The first thing she did was to start a strategy business. Apply the skills she had learned with small businesses. She had a lot of contacts in business all over the world and she decided she wanted to meet those people and rekindle those connections. She didn't go home much at all so started living a nomadic lifestyle. Put all of her belongings in storage and made it official. It helped her grow her business through networking. When she travels she really looks to connect with locals. A quest for humanity.
She believes everybody deserves to have a support system around them when they transition into adulthood. She has been mentoring children as they transition out of foster care. She just has to show up and listen and that can make a big difference in their lives.
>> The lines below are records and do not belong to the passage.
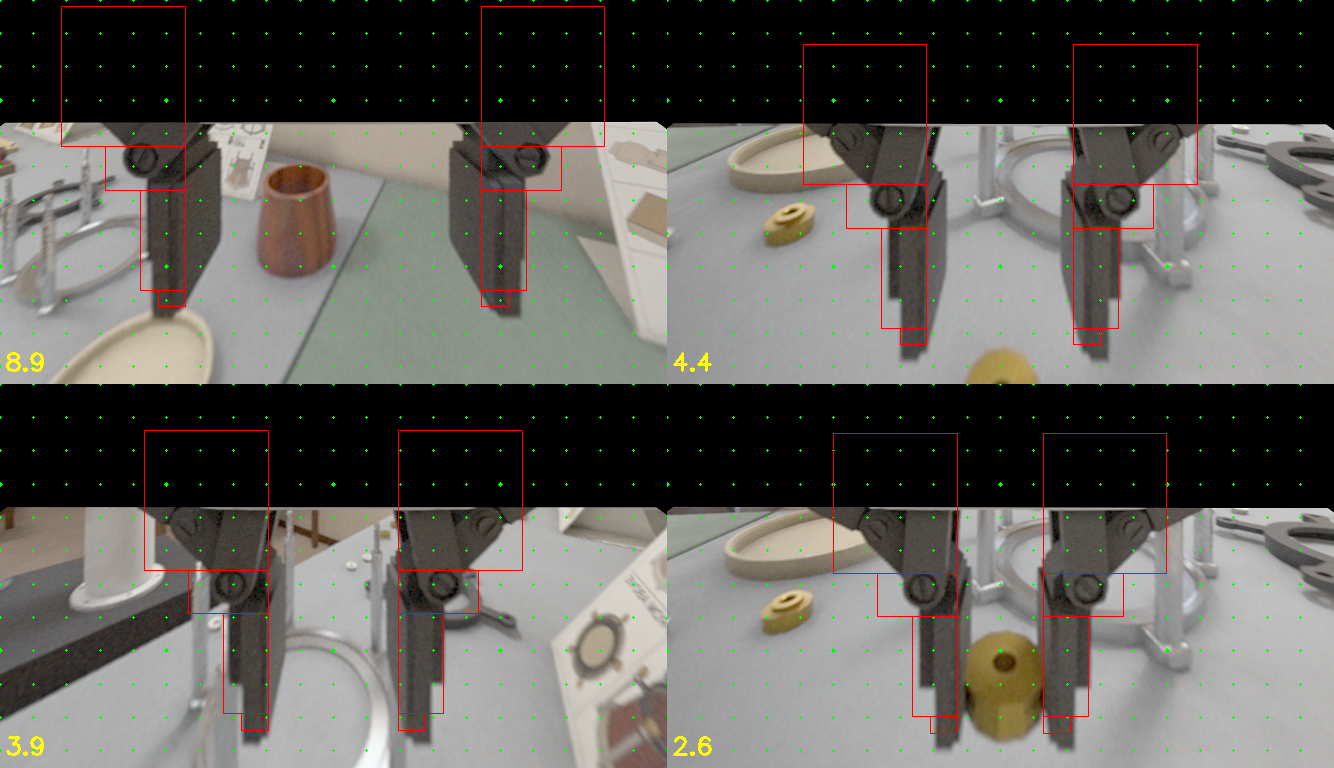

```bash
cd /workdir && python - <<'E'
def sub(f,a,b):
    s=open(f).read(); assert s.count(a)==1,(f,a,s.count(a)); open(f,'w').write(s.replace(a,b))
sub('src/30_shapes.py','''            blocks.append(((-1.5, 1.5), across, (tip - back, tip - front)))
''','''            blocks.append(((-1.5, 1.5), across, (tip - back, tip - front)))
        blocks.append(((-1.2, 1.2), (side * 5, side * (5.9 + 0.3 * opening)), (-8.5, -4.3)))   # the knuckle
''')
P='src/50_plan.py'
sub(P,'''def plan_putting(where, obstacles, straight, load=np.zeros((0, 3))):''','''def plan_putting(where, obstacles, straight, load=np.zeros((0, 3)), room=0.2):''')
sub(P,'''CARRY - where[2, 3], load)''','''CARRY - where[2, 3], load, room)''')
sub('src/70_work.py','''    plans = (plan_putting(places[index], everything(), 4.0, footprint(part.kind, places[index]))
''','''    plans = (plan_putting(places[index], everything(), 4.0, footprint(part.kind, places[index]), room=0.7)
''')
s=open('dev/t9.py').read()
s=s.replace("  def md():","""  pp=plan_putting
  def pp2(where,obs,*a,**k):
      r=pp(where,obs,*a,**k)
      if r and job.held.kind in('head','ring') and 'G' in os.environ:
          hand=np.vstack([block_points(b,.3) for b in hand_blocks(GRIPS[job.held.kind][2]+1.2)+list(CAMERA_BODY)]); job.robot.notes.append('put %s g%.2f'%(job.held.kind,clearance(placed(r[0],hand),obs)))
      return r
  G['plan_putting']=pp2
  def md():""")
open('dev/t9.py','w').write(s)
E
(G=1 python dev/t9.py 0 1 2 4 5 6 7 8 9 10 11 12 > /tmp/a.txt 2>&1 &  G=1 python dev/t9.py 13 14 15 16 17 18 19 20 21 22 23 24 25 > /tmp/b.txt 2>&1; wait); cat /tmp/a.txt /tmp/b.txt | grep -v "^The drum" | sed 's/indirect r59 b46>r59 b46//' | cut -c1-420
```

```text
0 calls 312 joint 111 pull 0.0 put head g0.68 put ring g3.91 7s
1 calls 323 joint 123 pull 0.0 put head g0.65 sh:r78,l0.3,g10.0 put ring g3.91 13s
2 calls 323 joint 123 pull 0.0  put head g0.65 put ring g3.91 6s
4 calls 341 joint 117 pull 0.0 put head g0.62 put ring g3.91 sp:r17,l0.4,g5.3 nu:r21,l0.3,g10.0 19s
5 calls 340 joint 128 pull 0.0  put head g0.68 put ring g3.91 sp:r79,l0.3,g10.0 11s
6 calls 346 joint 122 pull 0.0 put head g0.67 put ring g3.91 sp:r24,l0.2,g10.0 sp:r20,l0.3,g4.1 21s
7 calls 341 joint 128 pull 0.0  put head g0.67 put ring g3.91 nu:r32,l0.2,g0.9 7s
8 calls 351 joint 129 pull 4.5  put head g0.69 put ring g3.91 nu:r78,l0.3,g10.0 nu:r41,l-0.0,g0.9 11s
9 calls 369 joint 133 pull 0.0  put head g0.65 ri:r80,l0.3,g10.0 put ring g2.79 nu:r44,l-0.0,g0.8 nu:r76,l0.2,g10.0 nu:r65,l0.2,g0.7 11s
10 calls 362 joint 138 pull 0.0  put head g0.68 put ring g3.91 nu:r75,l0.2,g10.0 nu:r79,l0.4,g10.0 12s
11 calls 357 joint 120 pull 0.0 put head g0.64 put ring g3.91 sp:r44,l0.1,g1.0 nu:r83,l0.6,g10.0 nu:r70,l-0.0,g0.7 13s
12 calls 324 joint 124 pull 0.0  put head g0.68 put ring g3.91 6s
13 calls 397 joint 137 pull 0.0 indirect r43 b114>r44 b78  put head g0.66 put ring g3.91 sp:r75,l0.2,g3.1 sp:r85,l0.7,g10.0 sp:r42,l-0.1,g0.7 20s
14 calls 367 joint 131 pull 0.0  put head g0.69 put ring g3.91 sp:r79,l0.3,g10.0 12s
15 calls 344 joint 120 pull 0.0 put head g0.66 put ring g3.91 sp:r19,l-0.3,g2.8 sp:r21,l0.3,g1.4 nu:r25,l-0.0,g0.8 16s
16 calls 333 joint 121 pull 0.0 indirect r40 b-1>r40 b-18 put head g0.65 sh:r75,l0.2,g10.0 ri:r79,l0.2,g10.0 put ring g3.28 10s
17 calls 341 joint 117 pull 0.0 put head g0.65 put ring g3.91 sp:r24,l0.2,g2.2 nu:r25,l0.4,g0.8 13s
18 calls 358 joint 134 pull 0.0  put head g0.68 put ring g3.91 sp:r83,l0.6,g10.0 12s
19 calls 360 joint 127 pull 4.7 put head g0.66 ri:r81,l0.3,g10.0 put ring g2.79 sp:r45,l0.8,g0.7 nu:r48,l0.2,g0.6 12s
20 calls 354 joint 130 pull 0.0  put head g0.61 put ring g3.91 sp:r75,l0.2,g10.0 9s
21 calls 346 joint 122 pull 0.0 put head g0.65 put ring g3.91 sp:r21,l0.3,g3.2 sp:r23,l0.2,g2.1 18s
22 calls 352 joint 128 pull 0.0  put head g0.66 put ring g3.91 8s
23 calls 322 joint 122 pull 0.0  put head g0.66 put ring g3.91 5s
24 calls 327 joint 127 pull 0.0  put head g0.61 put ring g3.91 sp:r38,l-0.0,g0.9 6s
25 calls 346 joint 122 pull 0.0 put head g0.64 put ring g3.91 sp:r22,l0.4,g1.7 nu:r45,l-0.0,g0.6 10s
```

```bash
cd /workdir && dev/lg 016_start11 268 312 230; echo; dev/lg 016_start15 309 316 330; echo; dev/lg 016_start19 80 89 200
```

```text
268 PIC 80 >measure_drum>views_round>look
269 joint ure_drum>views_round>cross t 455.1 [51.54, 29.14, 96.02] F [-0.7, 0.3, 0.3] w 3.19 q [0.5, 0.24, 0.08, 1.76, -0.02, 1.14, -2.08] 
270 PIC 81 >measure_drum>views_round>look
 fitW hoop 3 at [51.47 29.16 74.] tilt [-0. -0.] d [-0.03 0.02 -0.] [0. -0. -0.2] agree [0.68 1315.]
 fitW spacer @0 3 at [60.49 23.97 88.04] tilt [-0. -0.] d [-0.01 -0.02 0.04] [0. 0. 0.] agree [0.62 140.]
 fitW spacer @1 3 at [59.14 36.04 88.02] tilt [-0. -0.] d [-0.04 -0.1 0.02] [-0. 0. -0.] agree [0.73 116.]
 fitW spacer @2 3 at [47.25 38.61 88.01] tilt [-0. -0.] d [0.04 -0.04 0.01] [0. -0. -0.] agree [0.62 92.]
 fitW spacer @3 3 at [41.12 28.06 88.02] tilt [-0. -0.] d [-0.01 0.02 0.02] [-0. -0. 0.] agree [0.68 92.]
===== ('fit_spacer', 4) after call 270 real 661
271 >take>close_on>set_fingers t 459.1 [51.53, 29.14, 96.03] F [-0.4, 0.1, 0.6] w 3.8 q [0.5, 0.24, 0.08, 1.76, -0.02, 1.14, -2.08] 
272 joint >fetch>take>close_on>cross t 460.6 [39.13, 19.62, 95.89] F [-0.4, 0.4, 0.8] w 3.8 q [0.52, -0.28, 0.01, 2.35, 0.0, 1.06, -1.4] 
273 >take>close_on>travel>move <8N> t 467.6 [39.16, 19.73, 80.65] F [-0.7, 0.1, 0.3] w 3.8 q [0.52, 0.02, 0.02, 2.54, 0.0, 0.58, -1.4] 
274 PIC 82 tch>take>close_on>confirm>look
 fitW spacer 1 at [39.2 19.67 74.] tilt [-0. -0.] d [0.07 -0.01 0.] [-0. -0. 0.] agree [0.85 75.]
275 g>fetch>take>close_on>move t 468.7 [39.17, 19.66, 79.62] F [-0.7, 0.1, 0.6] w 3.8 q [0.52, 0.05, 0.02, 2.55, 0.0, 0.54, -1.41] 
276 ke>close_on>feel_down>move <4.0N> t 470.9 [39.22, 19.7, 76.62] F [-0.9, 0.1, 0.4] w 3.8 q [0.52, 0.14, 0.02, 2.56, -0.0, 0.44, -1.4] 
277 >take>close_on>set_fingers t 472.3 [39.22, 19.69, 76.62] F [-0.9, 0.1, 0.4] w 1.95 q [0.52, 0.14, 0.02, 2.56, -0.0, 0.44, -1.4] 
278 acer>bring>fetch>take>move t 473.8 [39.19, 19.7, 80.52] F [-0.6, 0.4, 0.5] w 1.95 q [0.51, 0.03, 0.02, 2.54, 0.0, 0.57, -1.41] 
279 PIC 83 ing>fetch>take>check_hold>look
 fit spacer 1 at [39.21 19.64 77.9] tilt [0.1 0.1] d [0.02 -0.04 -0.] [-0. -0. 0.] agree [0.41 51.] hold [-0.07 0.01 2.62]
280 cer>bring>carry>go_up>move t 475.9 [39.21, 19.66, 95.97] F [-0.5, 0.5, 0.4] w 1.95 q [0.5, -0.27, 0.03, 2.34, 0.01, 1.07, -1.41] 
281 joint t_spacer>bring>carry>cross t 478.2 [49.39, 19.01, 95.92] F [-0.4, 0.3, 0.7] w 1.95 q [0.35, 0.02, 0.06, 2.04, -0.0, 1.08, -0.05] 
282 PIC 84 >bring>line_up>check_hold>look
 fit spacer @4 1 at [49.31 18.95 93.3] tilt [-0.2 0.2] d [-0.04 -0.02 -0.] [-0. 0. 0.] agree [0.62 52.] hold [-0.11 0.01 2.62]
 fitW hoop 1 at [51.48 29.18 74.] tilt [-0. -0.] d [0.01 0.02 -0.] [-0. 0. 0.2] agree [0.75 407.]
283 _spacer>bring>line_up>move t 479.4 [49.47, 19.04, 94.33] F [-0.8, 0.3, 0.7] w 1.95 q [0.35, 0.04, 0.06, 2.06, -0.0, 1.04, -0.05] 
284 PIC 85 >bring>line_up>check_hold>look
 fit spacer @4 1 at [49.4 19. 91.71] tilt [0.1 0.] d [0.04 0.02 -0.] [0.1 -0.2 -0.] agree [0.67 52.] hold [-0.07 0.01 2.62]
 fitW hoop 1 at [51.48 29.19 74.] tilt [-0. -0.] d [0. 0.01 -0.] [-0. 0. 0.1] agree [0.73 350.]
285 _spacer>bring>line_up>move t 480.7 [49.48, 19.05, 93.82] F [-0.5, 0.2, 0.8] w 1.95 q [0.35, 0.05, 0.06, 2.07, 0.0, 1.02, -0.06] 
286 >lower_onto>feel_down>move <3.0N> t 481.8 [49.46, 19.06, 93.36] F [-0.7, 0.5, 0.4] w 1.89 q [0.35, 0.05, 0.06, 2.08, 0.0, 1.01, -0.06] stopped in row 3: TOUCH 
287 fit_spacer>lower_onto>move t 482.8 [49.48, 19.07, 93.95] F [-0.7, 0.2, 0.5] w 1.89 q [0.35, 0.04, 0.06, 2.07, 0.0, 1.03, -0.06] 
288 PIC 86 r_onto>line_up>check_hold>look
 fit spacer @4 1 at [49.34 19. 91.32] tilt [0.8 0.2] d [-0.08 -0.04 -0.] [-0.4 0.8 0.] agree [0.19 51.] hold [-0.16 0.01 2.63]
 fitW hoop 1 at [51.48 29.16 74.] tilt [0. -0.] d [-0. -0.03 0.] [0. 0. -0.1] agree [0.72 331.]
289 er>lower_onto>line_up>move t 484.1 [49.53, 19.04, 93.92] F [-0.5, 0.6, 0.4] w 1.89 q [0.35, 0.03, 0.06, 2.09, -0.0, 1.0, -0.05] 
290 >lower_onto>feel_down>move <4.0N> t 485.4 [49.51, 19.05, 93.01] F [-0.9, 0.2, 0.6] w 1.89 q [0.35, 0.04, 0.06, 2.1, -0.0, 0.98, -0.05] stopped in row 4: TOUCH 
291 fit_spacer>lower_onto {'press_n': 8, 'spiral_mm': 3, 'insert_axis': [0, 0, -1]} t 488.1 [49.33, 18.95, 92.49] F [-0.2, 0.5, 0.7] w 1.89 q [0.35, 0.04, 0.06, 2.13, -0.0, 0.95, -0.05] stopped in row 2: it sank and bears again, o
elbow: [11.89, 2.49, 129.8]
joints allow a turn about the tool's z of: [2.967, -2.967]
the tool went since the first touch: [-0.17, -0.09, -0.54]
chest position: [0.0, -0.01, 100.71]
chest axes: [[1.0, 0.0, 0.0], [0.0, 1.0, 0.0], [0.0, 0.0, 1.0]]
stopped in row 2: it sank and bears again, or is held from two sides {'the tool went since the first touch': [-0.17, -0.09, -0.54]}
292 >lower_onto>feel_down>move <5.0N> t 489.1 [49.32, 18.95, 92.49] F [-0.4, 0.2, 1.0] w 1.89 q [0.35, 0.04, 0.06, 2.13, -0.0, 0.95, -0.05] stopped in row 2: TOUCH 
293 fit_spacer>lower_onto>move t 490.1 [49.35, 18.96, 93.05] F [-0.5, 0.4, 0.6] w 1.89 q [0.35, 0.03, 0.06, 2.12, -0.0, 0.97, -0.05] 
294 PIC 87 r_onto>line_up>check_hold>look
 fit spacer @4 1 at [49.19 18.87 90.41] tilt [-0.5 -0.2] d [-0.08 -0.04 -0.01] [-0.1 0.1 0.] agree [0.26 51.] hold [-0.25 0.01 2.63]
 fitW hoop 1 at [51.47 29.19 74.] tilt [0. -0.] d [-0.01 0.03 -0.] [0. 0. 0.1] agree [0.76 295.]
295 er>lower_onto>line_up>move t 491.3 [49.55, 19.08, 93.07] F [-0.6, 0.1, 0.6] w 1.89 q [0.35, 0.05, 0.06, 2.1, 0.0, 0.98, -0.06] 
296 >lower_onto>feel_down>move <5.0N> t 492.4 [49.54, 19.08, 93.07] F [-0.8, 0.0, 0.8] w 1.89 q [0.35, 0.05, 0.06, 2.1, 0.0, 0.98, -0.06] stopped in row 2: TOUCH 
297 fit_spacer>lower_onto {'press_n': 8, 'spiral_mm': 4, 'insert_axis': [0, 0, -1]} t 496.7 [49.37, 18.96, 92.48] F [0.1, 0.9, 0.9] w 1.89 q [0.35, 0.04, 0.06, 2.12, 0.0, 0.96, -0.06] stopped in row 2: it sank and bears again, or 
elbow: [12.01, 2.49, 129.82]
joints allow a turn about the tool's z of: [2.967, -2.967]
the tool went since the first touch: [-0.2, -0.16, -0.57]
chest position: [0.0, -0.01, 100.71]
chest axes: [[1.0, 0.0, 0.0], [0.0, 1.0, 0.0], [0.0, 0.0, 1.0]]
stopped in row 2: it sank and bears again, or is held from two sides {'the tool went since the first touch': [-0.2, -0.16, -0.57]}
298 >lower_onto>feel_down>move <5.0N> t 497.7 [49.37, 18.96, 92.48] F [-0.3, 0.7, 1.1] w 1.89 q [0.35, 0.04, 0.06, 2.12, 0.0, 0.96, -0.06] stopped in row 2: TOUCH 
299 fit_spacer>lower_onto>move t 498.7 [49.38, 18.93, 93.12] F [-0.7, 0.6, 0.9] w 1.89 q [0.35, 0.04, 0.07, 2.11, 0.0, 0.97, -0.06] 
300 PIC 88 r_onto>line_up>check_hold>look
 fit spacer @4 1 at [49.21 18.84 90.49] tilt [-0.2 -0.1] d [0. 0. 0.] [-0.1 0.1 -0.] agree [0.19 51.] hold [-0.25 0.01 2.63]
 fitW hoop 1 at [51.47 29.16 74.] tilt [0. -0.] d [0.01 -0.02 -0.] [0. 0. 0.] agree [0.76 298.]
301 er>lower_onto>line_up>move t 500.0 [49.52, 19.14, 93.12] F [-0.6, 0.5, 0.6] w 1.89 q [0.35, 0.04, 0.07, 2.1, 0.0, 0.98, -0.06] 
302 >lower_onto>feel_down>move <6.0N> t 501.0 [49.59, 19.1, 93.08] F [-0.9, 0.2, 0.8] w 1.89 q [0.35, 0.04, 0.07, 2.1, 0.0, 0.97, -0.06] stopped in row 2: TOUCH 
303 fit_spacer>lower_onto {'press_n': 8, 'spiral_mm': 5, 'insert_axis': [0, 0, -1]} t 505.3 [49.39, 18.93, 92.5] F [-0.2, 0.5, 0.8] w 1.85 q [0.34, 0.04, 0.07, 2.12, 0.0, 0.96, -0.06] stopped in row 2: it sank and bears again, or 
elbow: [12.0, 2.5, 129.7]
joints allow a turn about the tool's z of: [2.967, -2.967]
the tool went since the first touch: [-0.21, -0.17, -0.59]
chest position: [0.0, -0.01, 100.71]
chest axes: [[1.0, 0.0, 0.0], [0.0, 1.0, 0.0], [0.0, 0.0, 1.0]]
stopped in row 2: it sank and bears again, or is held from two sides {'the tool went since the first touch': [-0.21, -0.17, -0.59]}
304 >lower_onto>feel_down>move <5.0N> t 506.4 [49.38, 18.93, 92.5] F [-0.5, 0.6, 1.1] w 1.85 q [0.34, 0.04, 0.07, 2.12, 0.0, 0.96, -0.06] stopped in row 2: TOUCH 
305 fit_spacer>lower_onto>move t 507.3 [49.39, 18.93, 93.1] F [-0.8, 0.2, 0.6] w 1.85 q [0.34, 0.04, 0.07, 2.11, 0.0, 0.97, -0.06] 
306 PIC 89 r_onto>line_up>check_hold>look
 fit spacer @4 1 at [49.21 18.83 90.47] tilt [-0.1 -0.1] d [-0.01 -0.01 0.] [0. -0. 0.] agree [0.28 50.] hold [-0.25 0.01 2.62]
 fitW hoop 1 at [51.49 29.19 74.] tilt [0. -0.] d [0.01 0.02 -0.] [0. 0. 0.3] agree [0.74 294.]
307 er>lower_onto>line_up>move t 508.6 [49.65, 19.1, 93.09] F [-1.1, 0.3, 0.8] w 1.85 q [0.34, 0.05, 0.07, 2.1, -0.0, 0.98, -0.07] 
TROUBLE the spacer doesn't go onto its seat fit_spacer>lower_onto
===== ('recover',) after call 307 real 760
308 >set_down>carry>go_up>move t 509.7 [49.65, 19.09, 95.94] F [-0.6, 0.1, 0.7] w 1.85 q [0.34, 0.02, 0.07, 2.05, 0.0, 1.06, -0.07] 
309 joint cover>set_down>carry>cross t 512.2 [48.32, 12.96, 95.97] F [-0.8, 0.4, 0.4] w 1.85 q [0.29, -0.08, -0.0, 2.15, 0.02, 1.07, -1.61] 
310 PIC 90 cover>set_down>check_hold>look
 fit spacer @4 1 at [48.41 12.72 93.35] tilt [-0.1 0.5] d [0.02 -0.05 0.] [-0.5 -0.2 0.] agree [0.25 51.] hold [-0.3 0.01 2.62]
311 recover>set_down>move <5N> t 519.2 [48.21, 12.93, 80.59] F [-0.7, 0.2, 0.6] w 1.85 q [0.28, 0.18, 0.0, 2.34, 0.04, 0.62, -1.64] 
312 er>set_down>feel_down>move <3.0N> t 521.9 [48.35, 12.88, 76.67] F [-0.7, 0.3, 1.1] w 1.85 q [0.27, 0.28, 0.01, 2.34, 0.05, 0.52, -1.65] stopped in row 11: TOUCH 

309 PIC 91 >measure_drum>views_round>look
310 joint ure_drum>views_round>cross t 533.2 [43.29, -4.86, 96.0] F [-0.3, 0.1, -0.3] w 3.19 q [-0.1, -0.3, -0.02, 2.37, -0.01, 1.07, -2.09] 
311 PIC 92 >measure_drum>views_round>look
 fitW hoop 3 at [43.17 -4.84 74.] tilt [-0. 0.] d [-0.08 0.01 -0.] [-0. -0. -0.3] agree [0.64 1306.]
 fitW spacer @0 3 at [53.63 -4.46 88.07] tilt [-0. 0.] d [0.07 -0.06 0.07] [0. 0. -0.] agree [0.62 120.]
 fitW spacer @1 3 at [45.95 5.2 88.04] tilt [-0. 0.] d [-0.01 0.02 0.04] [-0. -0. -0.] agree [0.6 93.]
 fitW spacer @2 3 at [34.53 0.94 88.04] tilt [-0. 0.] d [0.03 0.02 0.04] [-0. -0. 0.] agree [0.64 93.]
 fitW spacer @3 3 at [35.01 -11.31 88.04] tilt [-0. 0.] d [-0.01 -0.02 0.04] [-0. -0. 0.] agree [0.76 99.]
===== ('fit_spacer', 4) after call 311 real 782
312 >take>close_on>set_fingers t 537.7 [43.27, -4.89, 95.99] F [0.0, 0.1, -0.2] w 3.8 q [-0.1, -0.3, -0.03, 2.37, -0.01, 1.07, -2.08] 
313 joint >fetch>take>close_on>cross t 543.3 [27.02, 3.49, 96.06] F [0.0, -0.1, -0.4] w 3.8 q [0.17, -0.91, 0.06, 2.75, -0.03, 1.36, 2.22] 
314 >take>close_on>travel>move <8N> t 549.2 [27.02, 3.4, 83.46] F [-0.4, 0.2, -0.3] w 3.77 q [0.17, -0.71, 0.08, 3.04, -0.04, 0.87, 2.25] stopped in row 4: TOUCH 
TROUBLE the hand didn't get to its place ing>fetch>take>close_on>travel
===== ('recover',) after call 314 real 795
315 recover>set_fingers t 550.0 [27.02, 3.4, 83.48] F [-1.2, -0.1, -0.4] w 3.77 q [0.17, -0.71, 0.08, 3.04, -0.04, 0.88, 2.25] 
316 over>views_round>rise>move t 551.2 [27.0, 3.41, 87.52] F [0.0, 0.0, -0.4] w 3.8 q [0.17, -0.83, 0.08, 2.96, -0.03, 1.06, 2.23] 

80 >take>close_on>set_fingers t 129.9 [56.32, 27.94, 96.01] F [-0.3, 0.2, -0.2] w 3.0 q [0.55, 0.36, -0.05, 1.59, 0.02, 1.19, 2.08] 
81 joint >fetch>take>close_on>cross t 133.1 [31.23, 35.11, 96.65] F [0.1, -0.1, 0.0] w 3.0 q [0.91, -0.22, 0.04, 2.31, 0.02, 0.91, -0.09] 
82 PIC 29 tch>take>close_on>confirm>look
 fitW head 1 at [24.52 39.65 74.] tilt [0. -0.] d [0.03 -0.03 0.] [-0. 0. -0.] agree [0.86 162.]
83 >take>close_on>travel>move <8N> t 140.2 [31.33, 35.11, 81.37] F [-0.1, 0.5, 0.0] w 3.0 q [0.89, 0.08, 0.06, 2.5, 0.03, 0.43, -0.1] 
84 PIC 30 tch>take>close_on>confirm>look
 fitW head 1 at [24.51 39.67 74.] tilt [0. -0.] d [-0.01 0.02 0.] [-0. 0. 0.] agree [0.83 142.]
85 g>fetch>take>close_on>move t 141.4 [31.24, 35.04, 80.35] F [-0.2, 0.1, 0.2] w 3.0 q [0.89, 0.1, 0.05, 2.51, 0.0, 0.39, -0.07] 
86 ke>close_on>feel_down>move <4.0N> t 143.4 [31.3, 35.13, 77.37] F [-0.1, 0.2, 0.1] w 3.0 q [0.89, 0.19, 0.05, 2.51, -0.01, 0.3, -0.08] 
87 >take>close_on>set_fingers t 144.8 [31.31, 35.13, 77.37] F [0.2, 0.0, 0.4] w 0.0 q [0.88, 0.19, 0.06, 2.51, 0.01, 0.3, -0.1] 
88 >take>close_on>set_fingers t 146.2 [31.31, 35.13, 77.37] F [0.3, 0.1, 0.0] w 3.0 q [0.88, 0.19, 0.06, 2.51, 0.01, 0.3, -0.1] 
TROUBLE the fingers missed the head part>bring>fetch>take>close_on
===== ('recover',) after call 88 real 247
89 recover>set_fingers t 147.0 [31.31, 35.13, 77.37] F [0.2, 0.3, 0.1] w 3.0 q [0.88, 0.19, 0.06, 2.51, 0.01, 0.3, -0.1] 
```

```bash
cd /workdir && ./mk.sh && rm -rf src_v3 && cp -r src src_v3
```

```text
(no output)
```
Now she wants to go even deeper by fostering.
The more freedom we have to not take care of ourselves the more we feel like we have a choice to become an adult and some people just choose not to. There comes a time when that is not satisfying. There are things that come with adulthood that are really juicy that they are missing out on. A marker for that is somebody who is taking responsibility for their existence on this planet.
A huge part of her resilience has become from not wanting to become a statistic.
One thing that has been supportive for her is that we don't need to jump from being the victim to the victor.
Talks about having bi-polar disorder. Having a supportive system and communicating in an effective way when she is in a balanced place has been really helpful. She was diagnosed when she was quite young but in the US once you get diagnosed it is very difficult to shake it. She hasn't had extreme manic episodes. She does have the cloud that will come and that will take her down into the deep pit. It is like the resilient part of her has been locked up in a cave.
When she feels the cloud on the fringes she makes sure she spends time with her more positive friends.
Personal tools – maintaining a healthy body. Starts the day by being in her body – meditation, stretching, exercising. It keeps her present to taking care of herself. Being honest and communicating effectively with the people who she chooses as her family and her support structure – both when things are going good and when they are going bad. Continually being curious about herself and how she operates and how the world is operating.